ABSTRACT

Chapter 2 will cover the transition period from port opening in 1876 to the end of colonial period in 1945.

In 1876, Chosŏn Dynasty Korea, which had confined its diplomatic and trade relations with China as a tributary state only, was forced by the Japanese to open its door to the Japan and Western nations. Korea signed unequal trade treaties with Japan, China and nine Western nations within the next two decades, letting into Korea their diplomats to establish legations and traders to open commercial businesses and take over mines. At the same time, Korea became an independent kingdom, Imperial Korea, free from Chinese domination and influence, and began reforming efforts, replacing Confucian institutions adopted from China with those imported from the West via Japan and undertaking kŭndaehwa (modernization) projects with a focus on expansion of a new (Western) educational system and industrial development in order to catch up with the West and Japan.

The kŭndaehwa efforts Korea came under control of Japan in 1905 when Korea became its protectorate. What Korea could do under the influence the Protectorate Regime was mainly legislating numerous reform measures to make Korea more institutionally compatible with Japan and to stall the spread of anti-Japanese sentiment among Koreans and foster pro-Japanese sentiments.

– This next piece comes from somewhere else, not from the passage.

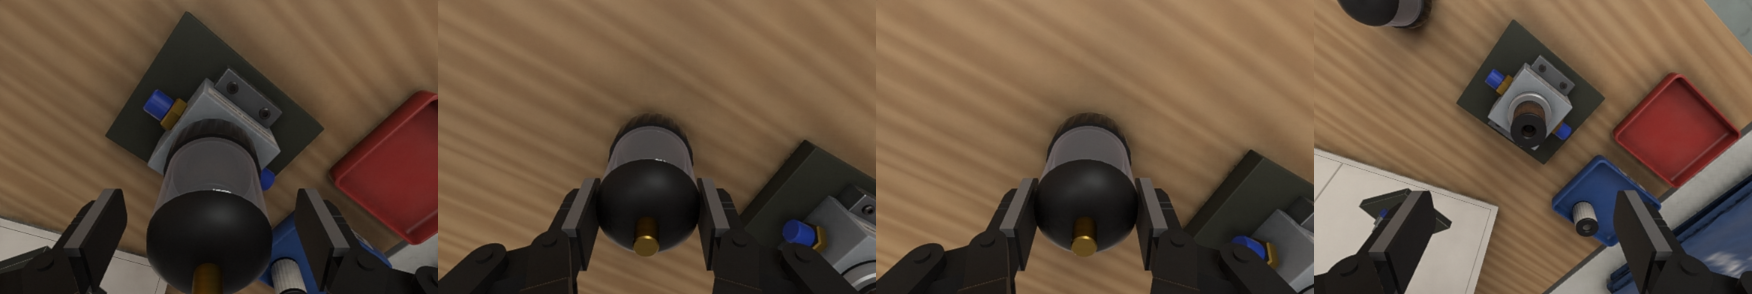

During the colonial period (1910–1945), Korea went through limited kŭndaehwa as a peripheral part of the Japanese empire in its scheme of building the Great Asia Sphere. The colonial government began with the major land survey in order to assess the actual amount of land that could be taxable for the purpose of increasing the government revenue. It then launched the Rice Increase Plan in 1920, the prime objective of which was to solve the rice shortage problem in Japan. With the start of Japan’s invasion into Manchuria in 1931, Korea was called on to participate in its war efforts through industrialization focused on the development of war industry.